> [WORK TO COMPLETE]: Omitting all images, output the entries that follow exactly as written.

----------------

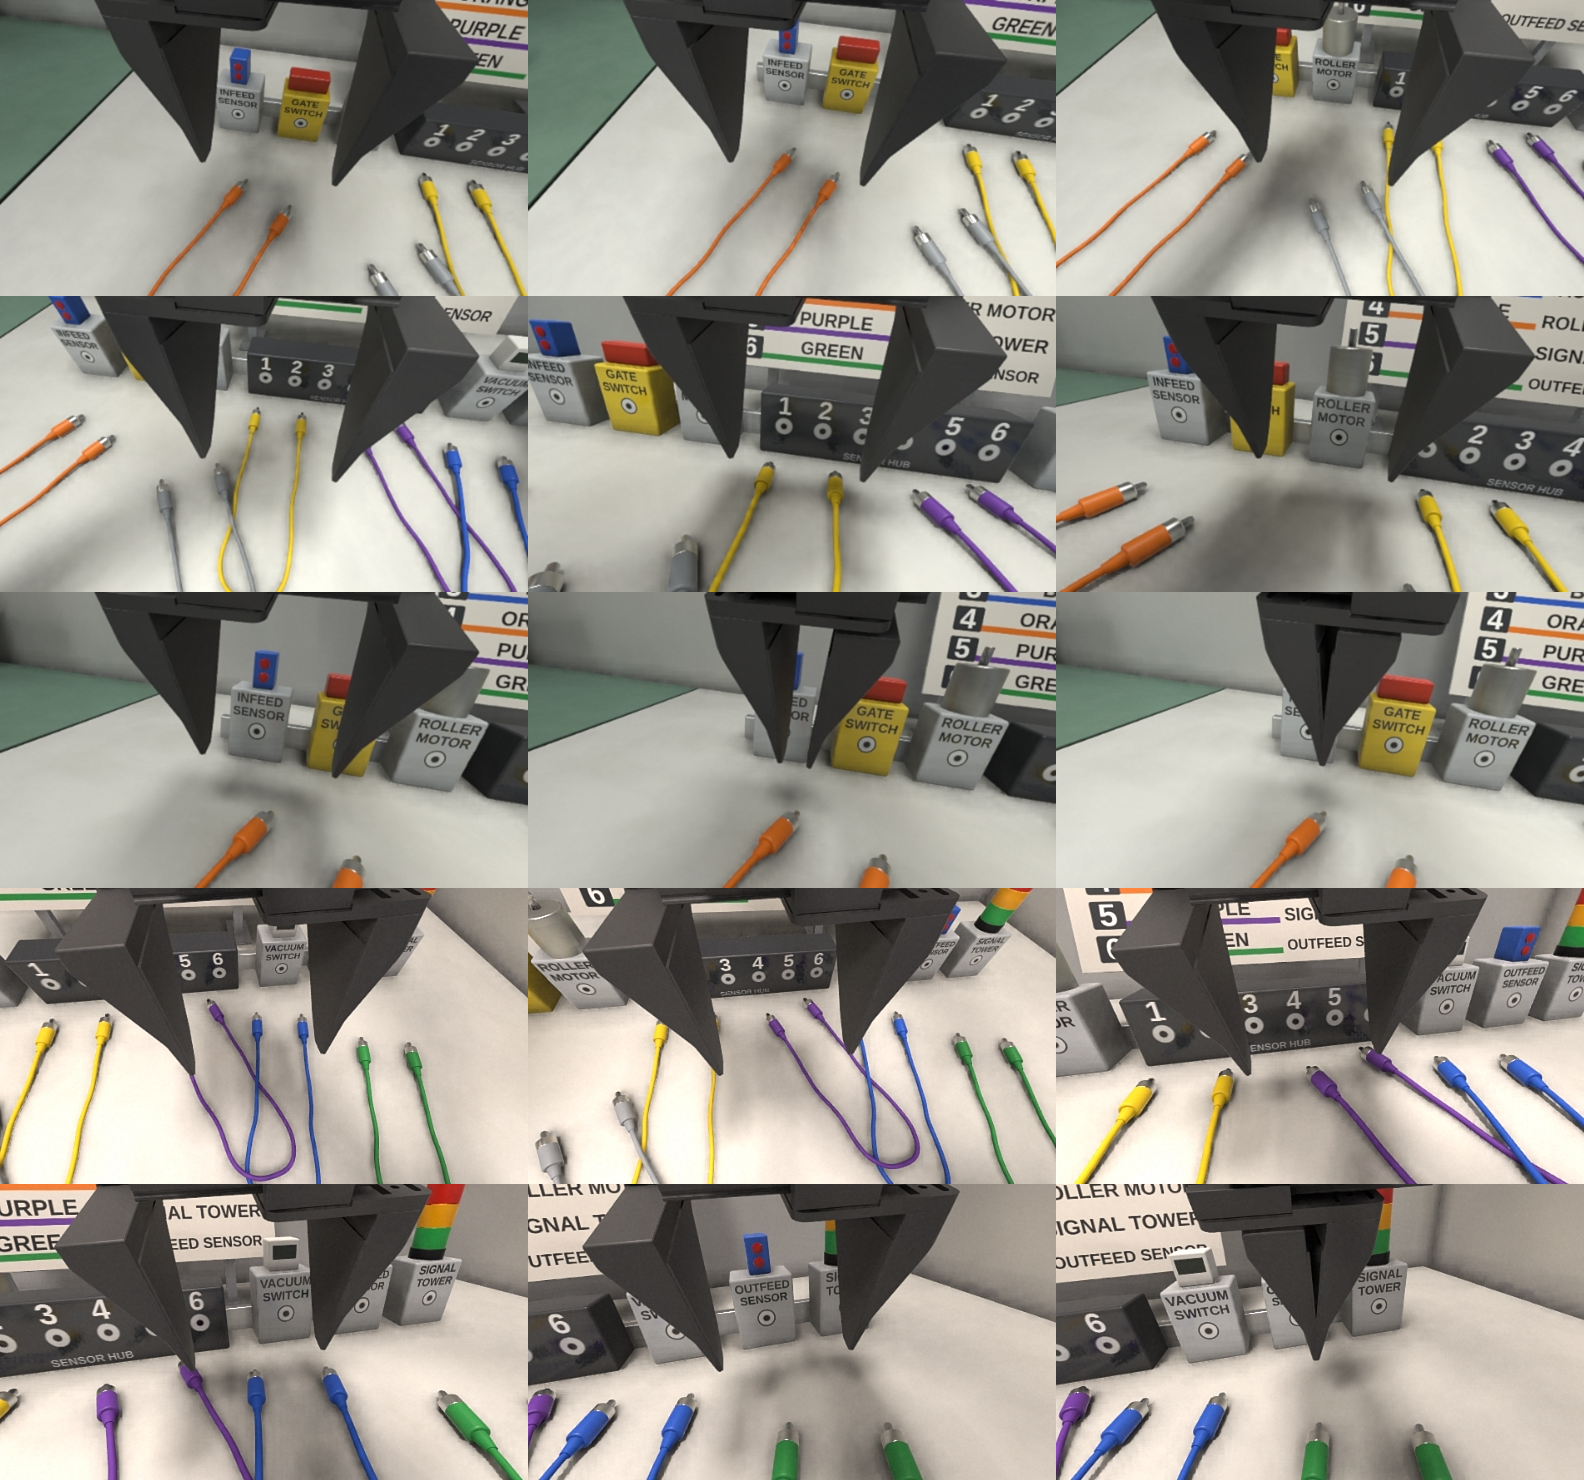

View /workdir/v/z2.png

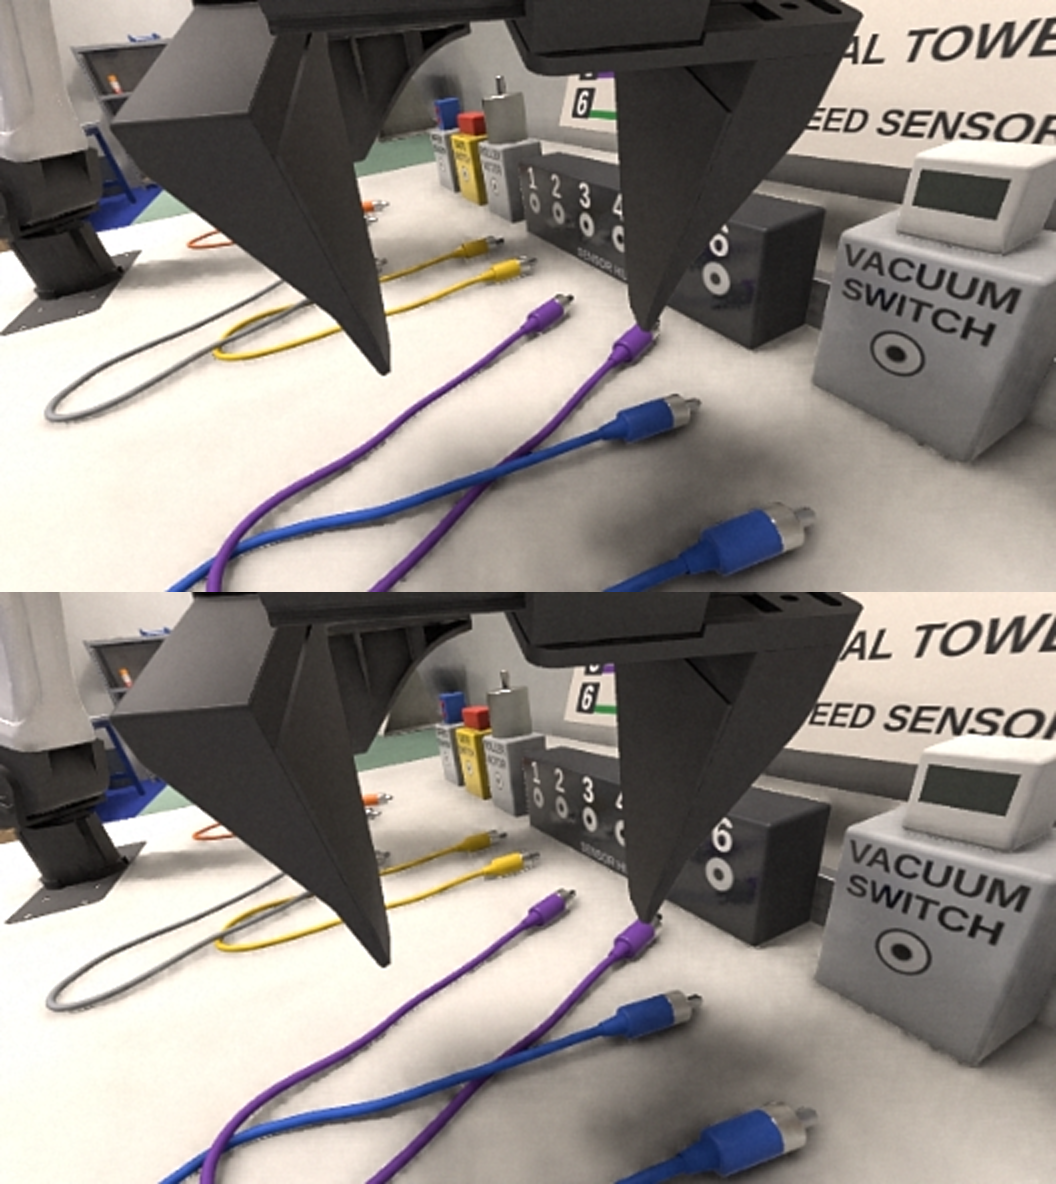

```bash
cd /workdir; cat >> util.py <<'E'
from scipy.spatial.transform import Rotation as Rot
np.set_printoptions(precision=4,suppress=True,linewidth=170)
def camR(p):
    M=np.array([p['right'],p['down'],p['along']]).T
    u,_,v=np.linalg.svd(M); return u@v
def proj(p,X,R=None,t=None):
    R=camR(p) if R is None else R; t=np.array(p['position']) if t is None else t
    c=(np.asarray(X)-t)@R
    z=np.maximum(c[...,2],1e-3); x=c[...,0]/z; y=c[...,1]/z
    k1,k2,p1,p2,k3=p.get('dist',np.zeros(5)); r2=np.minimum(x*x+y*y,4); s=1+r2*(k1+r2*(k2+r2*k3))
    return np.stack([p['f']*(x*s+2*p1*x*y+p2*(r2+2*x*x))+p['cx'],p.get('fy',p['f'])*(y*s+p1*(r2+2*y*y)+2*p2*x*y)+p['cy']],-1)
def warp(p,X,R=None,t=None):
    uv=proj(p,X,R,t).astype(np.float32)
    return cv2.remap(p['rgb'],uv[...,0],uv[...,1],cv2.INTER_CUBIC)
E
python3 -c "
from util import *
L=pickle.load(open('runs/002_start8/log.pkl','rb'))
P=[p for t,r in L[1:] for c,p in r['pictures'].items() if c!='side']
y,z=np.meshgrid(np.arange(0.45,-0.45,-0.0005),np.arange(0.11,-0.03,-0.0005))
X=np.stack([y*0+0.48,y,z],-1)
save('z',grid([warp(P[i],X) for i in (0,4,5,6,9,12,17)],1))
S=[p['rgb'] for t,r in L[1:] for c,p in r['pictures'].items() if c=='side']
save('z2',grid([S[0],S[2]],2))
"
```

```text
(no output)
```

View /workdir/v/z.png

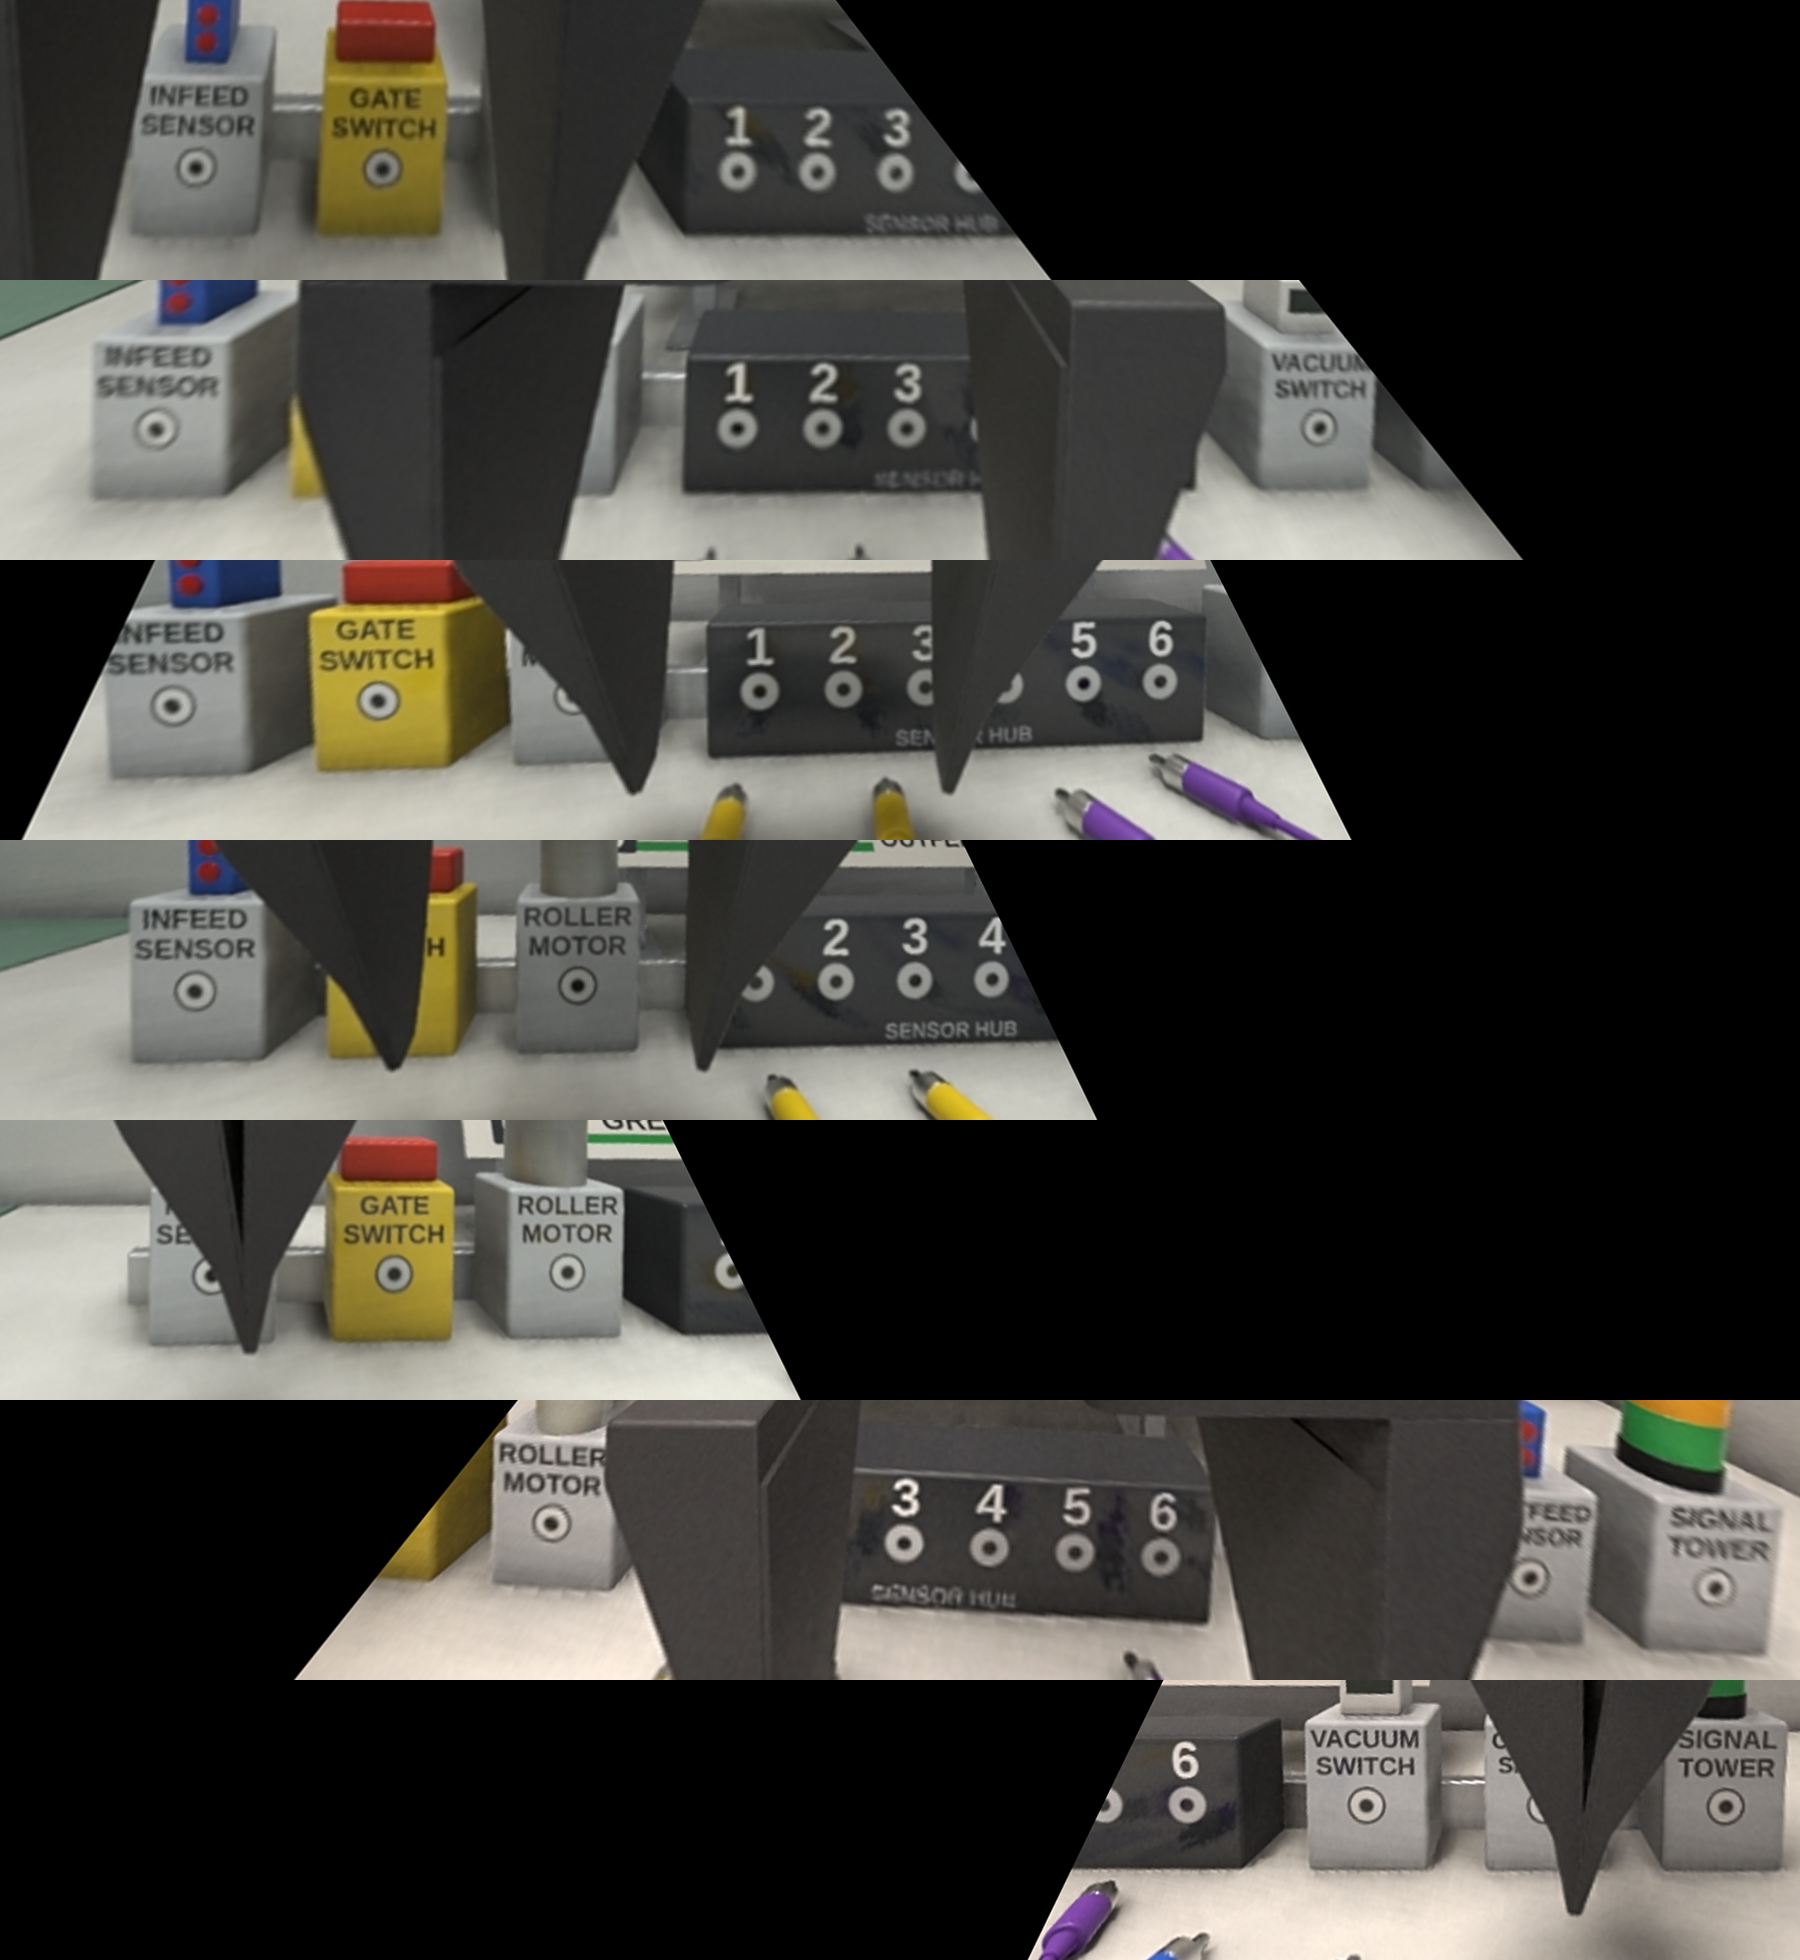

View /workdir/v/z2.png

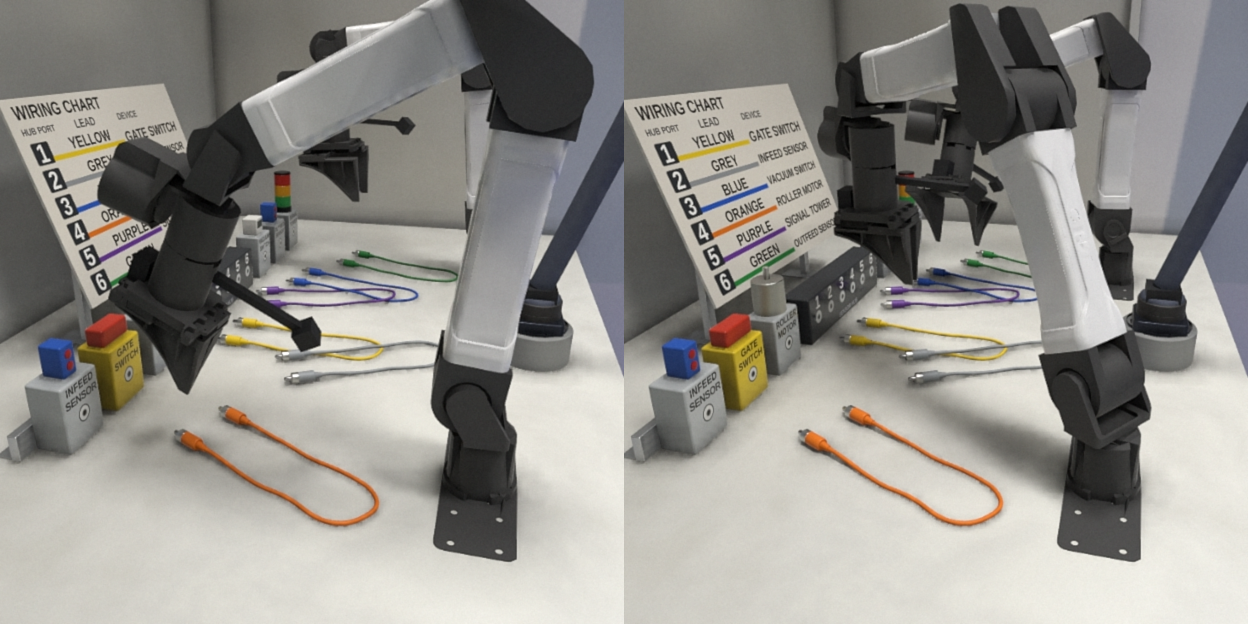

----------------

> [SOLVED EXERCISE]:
View /workdir/v/z2.png


```bash
cd /workdir; cat >> util.py <<'E'
from scipy.spatial.transform import Rotation as Rot
np.set_printoptions(precision=4,suppress=True,linewidth=170)
def camR(p):
    M=np.array([p['right'],p['down'],p['along']]).T
    u,_,v=np.linalg.svd(M); return u@v
def proj(p,X,R=None,t=None):
    R=camR(p) if R is None else R; t=np.array(p['position']) if t is None else t
    c=(np.asarray(X)-t)@R
    z=np.maximum(c[...,2],1e-3); x=c[...,0]/z; y=c[...,1]/z
    k1,k2,p1,p2,k3=p.get('dist',np.zeros(5)); r2=np.minimum(x*x+y*y,4); s=1+r2*(k1+r2*(k2+r2*k3))
    return np.stack([p['f']*(x*s+2*p1*x*y+p2*(r2+2*x*x))+p['cx'],p.get('fy',p['f'])*(y*s+p1*(r2+2*y*y)+2*p2*x*y)+p['cy']],-1)
def warp(p,X,R=None,t=None):
    uv=proj(p,X,R,t).astype(np.float32)
    return cv2.remap(p['rgb'],uv[...,0],uv[...,1],cv2.INTER_CUBIC)
E
python3 -c "
from util import *
L=pickle.load(open('runs/002_start8/log.pkl','rb'))
P=[p for t,r in L[1:] for c,p in r['pictures'].items() if c!='side']
y,z=np.meshgrid(np.arange(0.45,-0.45,-0.0005),np.arange(0.11,-0.03,-0.0005))
X=np.stack([y*0+0.48,y,z],-1)
save('z',grid([warp(P[i],X) for i in (0,4,5,6,9,12,17)],1))
S=[p['rgb'] for t,r in L[1:] for c,p in r['pictures'].items() if c=='side']
save('z2',grid([S[0],S[2]],2))
"
```

```text
(no output)
```

View /workdir/v/z.png


View /workdir/v/z2.png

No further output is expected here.